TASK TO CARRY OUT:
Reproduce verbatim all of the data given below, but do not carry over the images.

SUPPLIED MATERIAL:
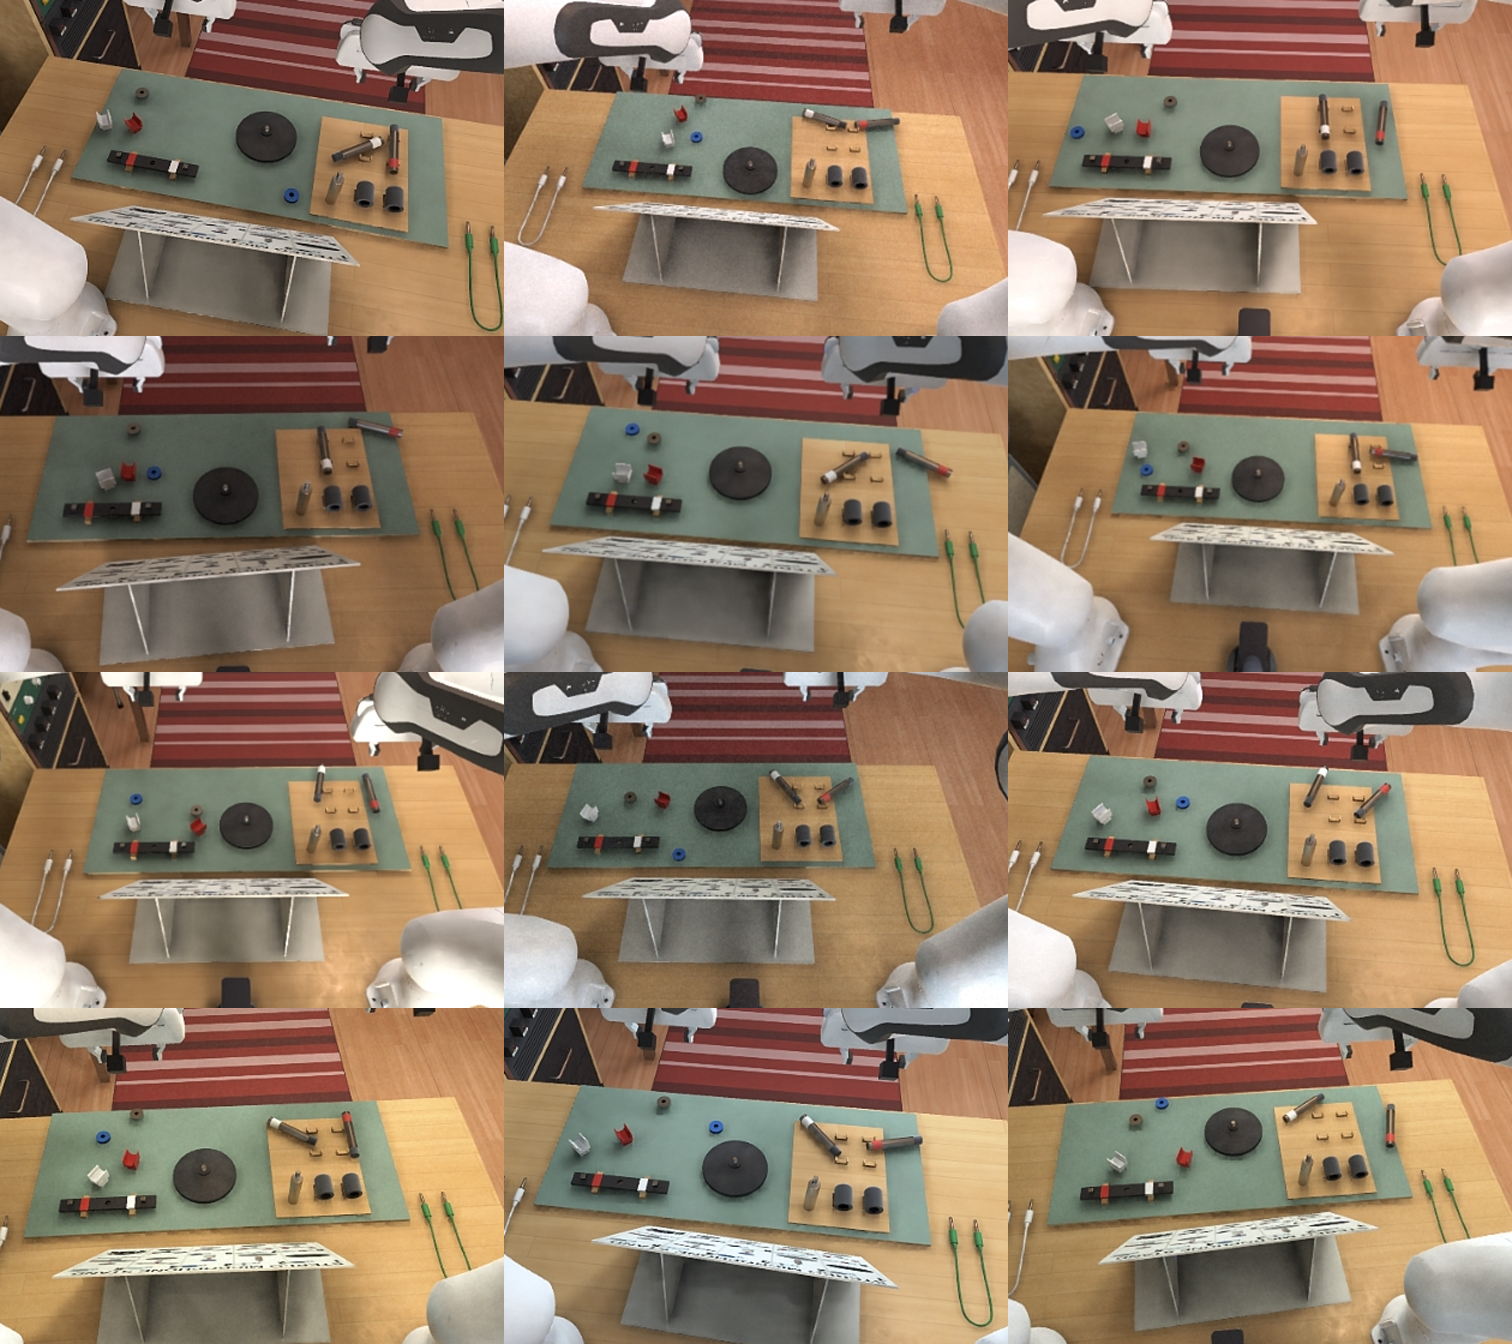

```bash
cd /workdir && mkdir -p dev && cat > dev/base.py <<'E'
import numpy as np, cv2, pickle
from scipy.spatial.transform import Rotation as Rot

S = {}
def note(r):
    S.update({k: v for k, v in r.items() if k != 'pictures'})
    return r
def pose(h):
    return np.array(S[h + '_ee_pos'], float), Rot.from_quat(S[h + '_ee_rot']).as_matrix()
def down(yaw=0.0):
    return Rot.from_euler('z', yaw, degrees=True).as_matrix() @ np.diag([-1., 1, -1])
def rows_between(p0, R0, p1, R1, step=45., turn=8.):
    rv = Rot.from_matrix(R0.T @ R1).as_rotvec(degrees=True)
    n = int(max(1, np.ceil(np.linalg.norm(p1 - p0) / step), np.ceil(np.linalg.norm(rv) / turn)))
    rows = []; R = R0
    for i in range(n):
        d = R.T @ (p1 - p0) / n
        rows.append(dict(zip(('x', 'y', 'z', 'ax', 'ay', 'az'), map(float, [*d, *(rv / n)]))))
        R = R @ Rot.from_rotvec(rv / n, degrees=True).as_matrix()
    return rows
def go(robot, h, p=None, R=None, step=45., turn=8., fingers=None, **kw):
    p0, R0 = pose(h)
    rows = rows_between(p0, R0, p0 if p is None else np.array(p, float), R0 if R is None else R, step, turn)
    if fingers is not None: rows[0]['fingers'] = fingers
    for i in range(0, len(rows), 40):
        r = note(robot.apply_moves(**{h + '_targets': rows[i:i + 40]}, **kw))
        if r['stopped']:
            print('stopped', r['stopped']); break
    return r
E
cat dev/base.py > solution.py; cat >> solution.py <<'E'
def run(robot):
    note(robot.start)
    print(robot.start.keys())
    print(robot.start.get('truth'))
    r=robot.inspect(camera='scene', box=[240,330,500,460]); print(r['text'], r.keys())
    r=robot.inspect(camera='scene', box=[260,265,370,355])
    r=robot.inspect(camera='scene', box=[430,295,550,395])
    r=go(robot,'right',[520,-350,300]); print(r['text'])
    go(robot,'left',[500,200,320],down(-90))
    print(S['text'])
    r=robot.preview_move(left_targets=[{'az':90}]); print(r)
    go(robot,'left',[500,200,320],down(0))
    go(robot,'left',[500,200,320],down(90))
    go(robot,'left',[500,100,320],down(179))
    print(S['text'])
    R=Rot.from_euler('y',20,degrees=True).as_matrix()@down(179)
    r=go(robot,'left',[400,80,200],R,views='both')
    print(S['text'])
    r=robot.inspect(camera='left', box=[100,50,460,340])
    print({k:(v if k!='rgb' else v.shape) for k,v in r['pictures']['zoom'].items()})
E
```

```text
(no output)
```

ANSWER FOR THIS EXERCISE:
```bash
cd /workdir && mkdir -p dev && cat > dev/base.py <<'E'
import numpy as np, cv2, pickle
from scipy.spatial.transform import Rotation as Rot

S = {}
def note(r):
    S.update({k: v for k, v in r.items() if k != 'pictures'})
    return r
def pose(h):
    return np.array(S[h + '_ee_pos'], float), Rot.from_quat(S[h + '_ee_rot']).as_matrix()
def down(yaw=0.0):
    return Rot.from_euler('z', yaw, degrees=True).as_matrix() @ np.diag([-1., 1, -1])
def rows_between(p0, R0, p1, R1, step=45., turn=8.):
    rv = Rot.from_matrix(R0.T @ R1).as_rotvec(degrees=True)
    n = int(max(1, np.ceil(np.linalg.norm(p1 - p0) / step), np.ceil(np.linalg.norm(rv) / turn)))
    rows = []; R = R0
    for i in range(n):
        d = R.T @ (p1 - p0) / n
        rows.append(dict(zip(('x', 'y', 'z', 'ax', 'ay', 'az'), map(float, [*d, *(rv / n)]))))
        R = R @ Rot.from_rotvec(rv / n, degrees=True).as_matrix()
    return rows
def go(robot, h, p=None, R=None, step=45., turn=8., fingers=None, **kw):
    p0, R0 = pose(h)
    rows = rows_between(p0, R0, p0 if p is None else np.array(p, float), R0 if R is None else R, step, turn)
    if fingers is not None: rows[0]['fingers'] = fingers
    for i in range(0, len(rows), 40):
        r = note(robot.apply_moves(**{h + '_targets': rows[i:i + 40]}, **kw))
        if r['stopped']:
            print('stopped', r['stopped']); break
    return r
E
cat dev/base.py > solution.py; cat >> solution.py <<'E'
def run(robot):
    note(robot.start)
    print(robot.start.keys())
    print(robot.start.get('truth'))
    r=robot.inspect(camera='scene', box=[240,330,500,460]); print(r['text'], r.keys())
    r=robot.inspect(camera='scene', box=[260,265,370,355])
    r=robot.inspect(camera='scene', box=[430,295,550,395])
    r=go(robot,'right',[520,-350,300]); print(r['text'])
    go(robot,'left',[500,200,320],down(-90))
    print(S['text'])
    r=robot.preview_move(left_targets=[{'az':90}]); print(r)
    go(robot,'left',[500,200,320],down(0))
    go(robot,'left',[500,200,320],down(90))
    go(robot,'left',[500,100,320],down(179))
    print(S['text'])
    R=Rot.from_euler('y',20,degrees=True).as_matrix()@down(179)
    r=go(robot,'left',[400,80,200],R,views='both')
    print(S['text'])
    r=robot.inspect(camera='left', box=[100,50,460,340])
    print({k:(v if k!='rgb' else v.shape) for k,v in r['pictures']['zoom'].items()})
E
```

```text
(no output)
```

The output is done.